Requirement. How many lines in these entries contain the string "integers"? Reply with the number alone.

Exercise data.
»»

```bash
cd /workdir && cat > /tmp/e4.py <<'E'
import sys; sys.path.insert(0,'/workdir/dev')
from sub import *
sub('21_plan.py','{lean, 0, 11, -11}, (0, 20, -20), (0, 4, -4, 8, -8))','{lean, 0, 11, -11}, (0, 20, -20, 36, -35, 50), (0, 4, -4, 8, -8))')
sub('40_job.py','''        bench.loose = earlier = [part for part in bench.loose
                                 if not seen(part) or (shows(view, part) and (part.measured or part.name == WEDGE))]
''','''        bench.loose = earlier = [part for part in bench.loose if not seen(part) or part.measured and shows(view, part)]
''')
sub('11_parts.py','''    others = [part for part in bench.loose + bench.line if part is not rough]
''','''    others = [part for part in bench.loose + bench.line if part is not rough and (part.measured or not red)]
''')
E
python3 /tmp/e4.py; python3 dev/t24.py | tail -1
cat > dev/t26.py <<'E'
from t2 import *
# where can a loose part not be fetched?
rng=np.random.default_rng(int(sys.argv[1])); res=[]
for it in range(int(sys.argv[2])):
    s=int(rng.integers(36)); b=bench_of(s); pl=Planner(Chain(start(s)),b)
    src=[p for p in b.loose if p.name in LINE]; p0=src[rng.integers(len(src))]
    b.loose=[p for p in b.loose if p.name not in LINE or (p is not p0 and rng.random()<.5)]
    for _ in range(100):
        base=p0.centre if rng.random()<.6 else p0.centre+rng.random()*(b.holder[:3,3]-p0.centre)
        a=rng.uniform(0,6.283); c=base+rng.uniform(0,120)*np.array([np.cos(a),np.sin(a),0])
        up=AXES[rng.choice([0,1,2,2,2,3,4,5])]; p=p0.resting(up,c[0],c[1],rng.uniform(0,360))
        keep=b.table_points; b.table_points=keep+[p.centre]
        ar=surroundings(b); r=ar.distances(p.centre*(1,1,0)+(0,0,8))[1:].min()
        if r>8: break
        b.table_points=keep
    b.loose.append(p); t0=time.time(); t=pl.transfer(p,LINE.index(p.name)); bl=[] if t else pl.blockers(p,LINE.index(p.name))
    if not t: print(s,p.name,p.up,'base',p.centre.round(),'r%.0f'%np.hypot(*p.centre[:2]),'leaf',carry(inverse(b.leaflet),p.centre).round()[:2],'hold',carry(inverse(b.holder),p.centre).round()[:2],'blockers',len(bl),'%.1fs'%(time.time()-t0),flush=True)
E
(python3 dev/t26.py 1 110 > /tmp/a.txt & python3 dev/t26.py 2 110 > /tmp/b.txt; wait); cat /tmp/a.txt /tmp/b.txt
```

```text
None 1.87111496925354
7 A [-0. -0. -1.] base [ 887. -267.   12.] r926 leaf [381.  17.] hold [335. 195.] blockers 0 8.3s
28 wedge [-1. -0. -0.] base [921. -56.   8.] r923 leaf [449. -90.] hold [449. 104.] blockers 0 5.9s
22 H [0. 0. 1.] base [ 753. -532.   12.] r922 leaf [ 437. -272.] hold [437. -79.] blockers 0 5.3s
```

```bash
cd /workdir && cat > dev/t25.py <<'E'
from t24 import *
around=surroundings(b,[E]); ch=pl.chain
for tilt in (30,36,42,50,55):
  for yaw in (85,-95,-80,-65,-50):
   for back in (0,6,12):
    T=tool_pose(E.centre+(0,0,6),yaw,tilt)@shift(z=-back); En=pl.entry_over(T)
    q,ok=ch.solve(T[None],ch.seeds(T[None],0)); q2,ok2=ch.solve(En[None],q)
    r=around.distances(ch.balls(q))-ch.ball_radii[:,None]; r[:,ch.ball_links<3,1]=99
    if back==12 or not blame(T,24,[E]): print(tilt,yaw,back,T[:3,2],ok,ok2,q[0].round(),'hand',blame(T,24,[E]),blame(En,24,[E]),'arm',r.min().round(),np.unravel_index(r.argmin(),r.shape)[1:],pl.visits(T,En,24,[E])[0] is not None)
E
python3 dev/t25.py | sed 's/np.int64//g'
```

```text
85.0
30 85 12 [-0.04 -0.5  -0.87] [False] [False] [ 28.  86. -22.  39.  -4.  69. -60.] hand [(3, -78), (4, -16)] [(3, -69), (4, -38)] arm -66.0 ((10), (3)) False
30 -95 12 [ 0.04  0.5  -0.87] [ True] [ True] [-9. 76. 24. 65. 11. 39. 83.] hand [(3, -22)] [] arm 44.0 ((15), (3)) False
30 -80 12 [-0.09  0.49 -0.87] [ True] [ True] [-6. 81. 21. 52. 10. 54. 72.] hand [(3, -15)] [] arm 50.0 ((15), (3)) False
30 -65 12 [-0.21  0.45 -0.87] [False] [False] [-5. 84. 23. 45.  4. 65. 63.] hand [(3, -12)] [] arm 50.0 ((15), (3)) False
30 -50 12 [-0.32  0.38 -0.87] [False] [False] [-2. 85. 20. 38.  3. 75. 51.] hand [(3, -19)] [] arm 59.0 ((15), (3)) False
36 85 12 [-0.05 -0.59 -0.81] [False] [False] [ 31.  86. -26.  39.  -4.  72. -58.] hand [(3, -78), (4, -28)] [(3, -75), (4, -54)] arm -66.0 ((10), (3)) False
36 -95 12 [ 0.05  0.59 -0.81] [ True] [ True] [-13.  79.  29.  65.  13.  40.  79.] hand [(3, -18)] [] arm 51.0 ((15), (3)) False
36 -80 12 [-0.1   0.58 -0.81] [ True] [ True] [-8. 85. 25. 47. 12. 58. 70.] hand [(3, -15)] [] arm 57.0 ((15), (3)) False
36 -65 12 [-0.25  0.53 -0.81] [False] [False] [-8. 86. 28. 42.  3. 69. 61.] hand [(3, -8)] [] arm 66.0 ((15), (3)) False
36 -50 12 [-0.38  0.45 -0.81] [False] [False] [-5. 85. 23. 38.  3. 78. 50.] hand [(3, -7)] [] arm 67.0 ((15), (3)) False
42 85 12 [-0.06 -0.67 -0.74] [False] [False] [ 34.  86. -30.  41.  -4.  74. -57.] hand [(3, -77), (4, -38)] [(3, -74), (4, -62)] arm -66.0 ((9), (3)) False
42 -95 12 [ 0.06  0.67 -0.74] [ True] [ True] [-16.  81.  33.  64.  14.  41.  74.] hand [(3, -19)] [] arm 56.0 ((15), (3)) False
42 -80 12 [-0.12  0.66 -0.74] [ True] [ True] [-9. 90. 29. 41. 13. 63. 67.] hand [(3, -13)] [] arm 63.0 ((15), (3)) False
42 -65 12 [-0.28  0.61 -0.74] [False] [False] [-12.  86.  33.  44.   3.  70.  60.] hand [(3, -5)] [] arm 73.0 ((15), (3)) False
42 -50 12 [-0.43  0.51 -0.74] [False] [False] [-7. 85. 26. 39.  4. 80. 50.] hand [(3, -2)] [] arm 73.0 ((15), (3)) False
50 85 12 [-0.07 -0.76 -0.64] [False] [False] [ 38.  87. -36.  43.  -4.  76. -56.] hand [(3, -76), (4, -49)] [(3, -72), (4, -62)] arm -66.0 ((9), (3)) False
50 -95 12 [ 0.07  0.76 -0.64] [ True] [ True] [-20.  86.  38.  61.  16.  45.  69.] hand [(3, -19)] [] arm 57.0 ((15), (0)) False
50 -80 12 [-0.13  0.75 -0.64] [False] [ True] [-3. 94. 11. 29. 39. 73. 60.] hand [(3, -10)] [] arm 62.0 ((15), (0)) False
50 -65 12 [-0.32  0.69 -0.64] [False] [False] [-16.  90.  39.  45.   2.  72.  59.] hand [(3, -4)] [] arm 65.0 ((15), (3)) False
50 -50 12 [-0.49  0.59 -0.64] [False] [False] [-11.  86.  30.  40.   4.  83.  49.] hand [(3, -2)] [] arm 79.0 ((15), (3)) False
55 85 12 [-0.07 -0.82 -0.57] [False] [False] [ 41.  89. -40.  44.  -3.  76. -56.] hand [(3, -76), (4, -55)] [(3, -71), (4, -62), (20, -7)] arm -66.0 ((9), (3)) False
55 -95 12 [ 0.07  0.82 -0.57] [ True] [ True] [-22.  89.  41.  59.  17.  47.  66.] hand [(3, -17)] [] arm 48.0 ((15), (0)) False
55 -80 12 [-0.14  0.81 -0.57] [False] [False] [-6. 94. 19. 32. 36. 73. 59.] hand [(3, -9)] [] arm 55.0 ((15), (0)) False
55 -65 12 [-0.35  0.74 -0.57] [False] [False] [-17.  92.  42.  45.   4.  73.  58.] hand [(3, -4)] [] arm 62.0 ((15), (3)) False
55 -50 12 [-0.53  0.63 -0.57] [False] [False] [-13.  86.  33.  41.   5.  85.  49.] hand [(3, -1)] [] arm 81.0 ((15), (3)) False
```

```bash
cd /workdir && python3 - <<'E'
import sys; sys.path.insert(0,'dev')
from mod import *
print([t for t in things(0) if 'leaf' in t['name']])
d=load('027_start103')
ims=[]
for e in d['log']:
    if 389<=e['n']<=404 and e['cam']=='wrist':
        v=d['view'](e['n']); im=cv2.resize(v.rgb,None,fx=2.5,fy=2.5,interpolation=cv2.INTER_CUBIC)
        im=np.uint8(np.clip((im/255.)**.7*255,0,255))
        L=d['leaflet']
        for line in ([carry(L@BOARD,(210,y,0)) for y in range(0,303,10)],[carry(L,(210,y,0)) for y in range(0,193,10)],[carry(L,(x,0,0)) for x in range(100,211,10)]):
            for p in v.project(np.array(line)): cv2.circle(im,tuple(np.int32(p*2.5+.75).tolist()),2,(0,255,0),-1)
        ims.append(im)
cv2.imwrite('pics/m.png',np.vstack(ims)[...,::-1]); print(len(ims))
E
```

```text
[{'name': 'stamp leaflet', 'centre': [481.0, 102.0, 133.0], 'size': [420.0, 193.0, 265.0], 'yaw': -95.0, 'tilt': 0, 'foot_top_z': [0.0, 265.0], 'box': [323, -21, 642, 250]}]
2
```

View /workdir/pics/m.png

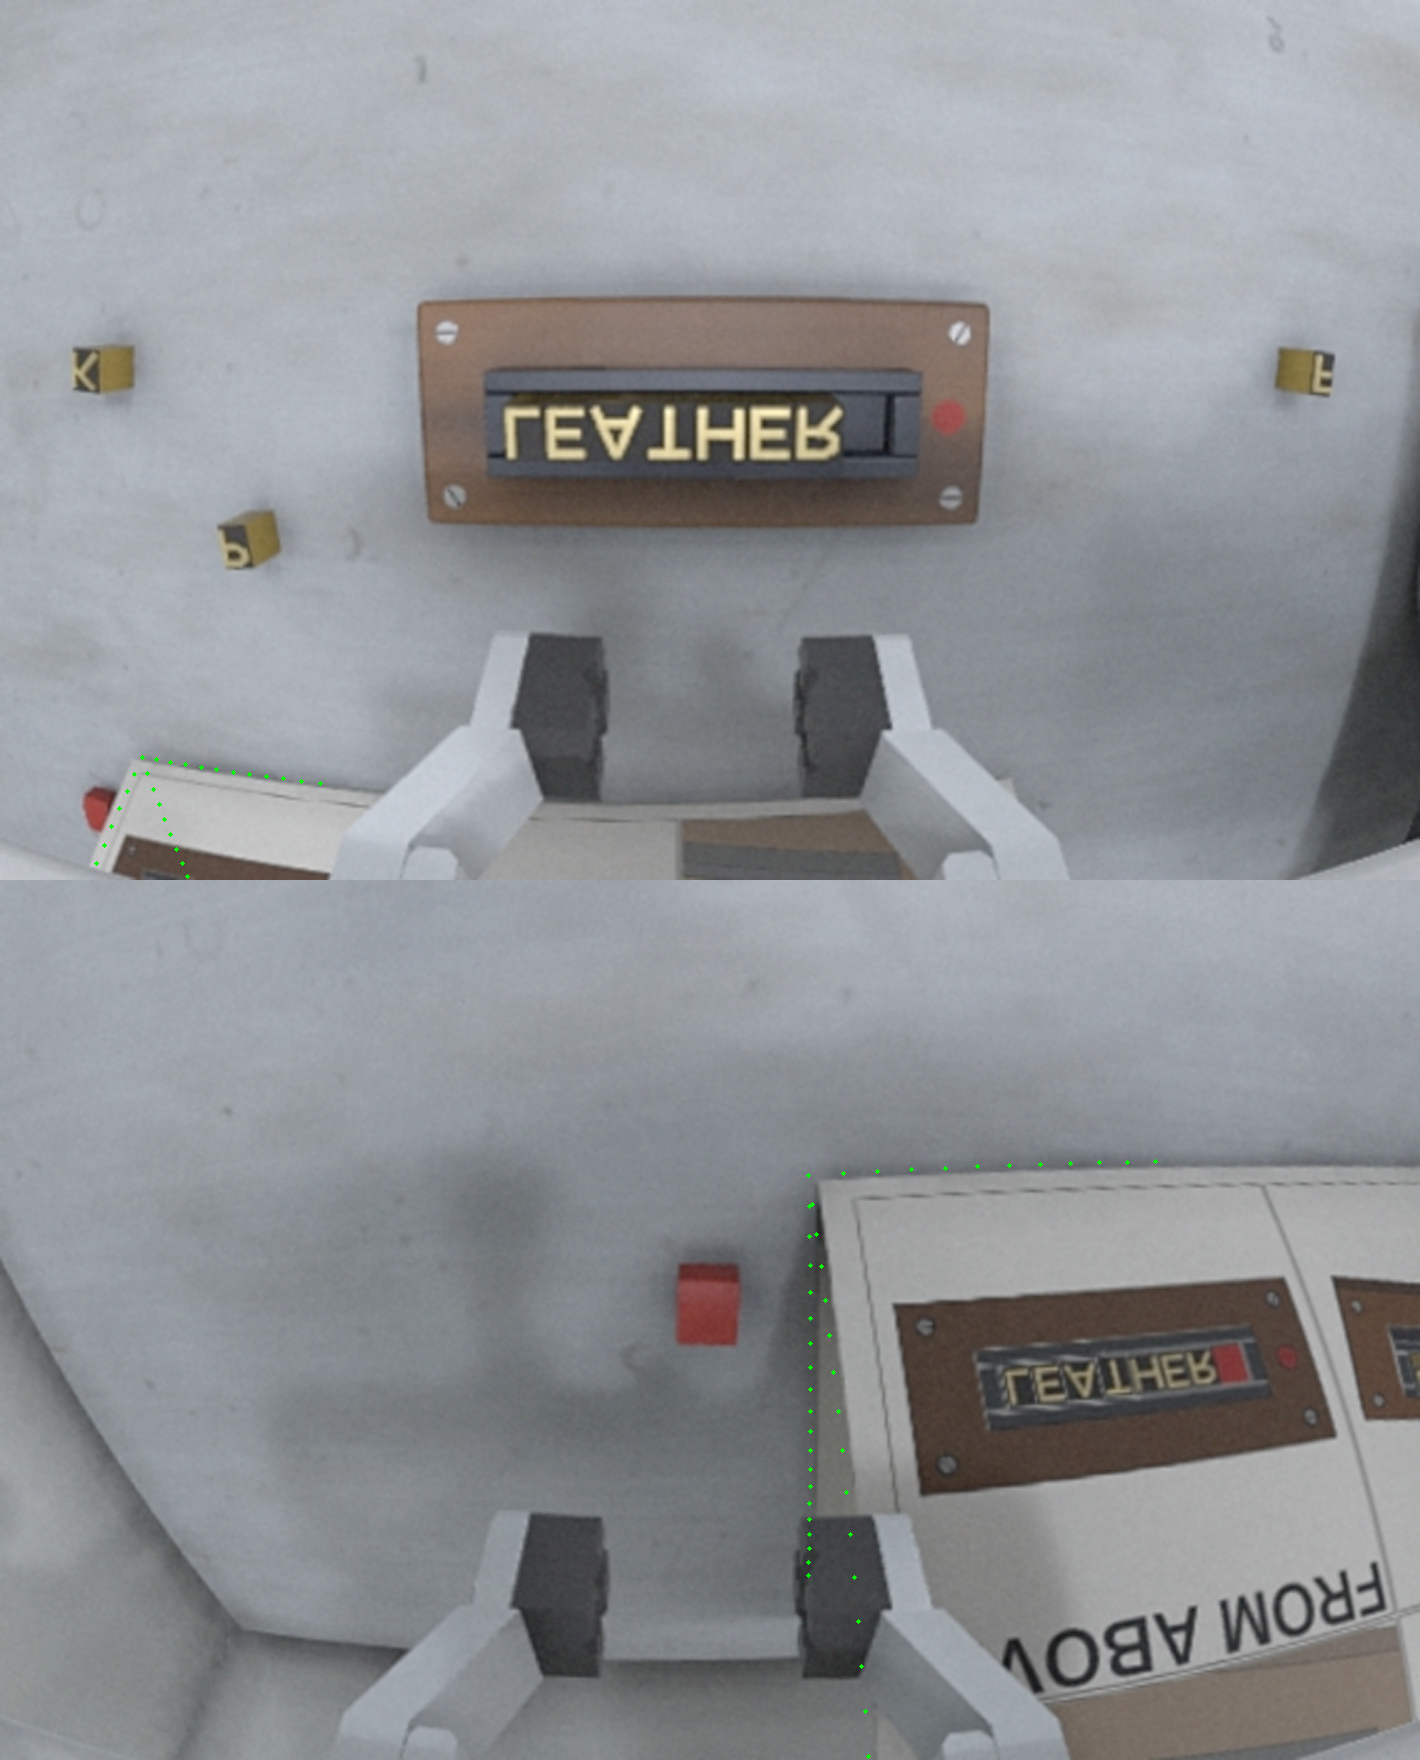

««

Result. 2